3. The fuel injection nozzle of claim 1 wherein said first cavity
is formed by a first housing having an end portion defining a
sealing portion thereon.
4. The fuel injection nozzle of claim 3 wherein said sealing
portion has an arcuate configuration being defined by a radius.
5. The fuel injection nozzle of claim 4 wherein said actuating
device has an end portion thereon having a sealing portion defined
on said end portion.
6. The fuel injection nozzle of claim 5 wherein said sealing
portion is defined by a radius.
7. The fuel injection nozzle of claim 6 wherein said radius forming
said sealing portion on the first housing and the radius forming
said sealing portion on said end portion of the actuating device
are substantially equal.
8. The fuel injection nozzle of claim 5 wherein said end portion of
said actuating device has a generally frustoconical
configuration.
9. The fuel injection nozzle of claim 1 wherein said second cavity
is positioned within a body member defining a first end and a
second end, and a combustible fuel is introduce into said second
cavity intermediate the first end and the second end.
10. The fuel injection nozzle of claim 9 wherein said second cavity
has a plurality of swirler vanes positioned therein intermediate
the first end and where said combustible fuel is introduced.
11. The fuel injection nozzle of claim 9 wherein said combustible
fuel is introduce into the second cavity at an angle biased to the
axis of the fuel injection nozzle.
12. The fuel injection nozzle of claim 1 wherein said first
preestablished cross-sectional area and said second preestablished
cross-sectional area has a transition area therebetween.
13. The fuel injection nozzle of claim 1 wherein said fueling
device includes a plurality of spoke member through which only
gaseous fuel is introduced into said first cavity.

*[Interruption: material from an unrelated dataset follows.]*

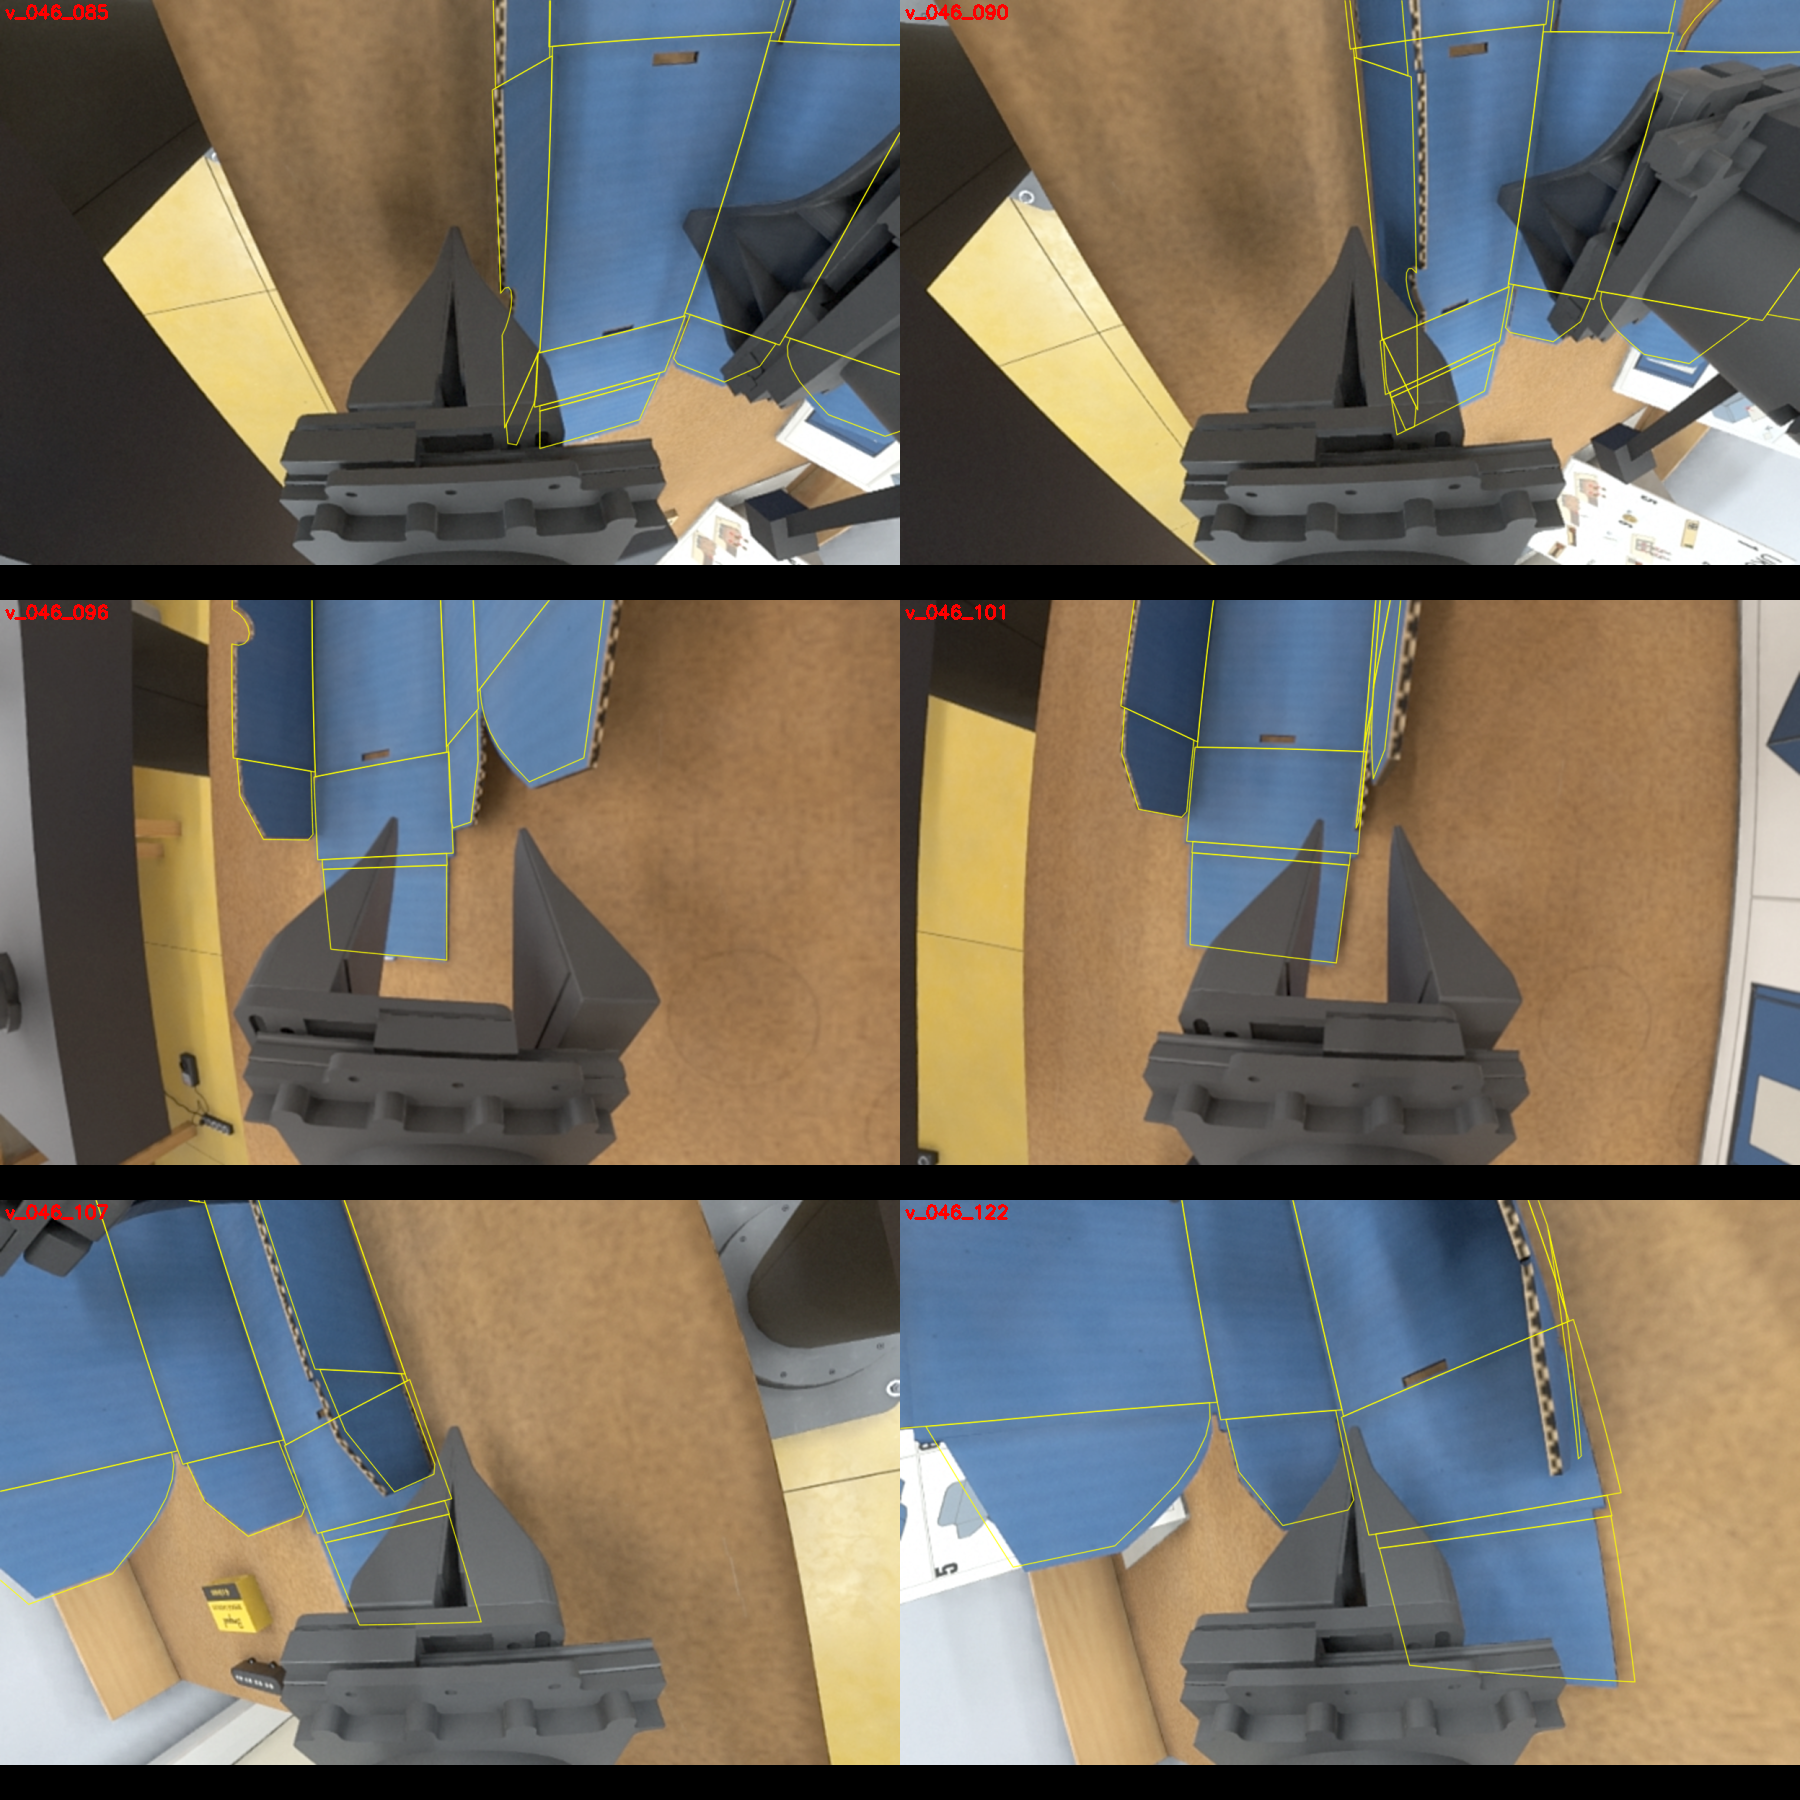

14. The fuel injection nozzle of claim 1 where said first cavity is
an annular cavity.
15. A gas turbine engine including a housing having a compressor
section, a turbine section and a combustion section being operative
interposed the compressor section and the turbine section
positioned therein, a fuel injection nozzle being in communication
with the combustor section and a source of fuel, a plenum being in
communication with the compressor section, the combustor section
and the fuel injection nozzle, said plenum being supplied with a
compressed fluid to be mixed with the fuel within the fuel
injection nozzle prior to entering into the combustion section;
said fuel injection nozzle including an axis, a first cavity being
centered about said axis and defining an inlet end and an outlet
end, said first cavity having a first preestablished
cross-sectional area positioned near the inlet end and a second
preestablished cross-sectional area positioned near the outlet end,
a first fueling device through which fuel is introduced into said
first cavity being positioned in said first preestablished
cross-sectional area of said first cavity, a swirling device being
positioned within said first preestablished cross-sectional area of
said first cavity, a second cavity being centered about said axis
and positioned radially inwardly from said first cavity; and
an actuating device being positioned at the inlet end of said first
cavity and defining an open position and a closed position, said
actuating device being operatively movable to a plurality of
preestablished positions between said open position and said closed
position.
16. The gas turbine engine claim 15 wherein said second
preestablished cross-sectional area of the first cavity is larger
than the first preestablished cross-sectional area of the first
cavity.
17. The gas turbine engine of claim 15 wherein said first cavity of
the fuel injection nozzle is formed by a first housing having an
end portion defining a sealing portion thereon.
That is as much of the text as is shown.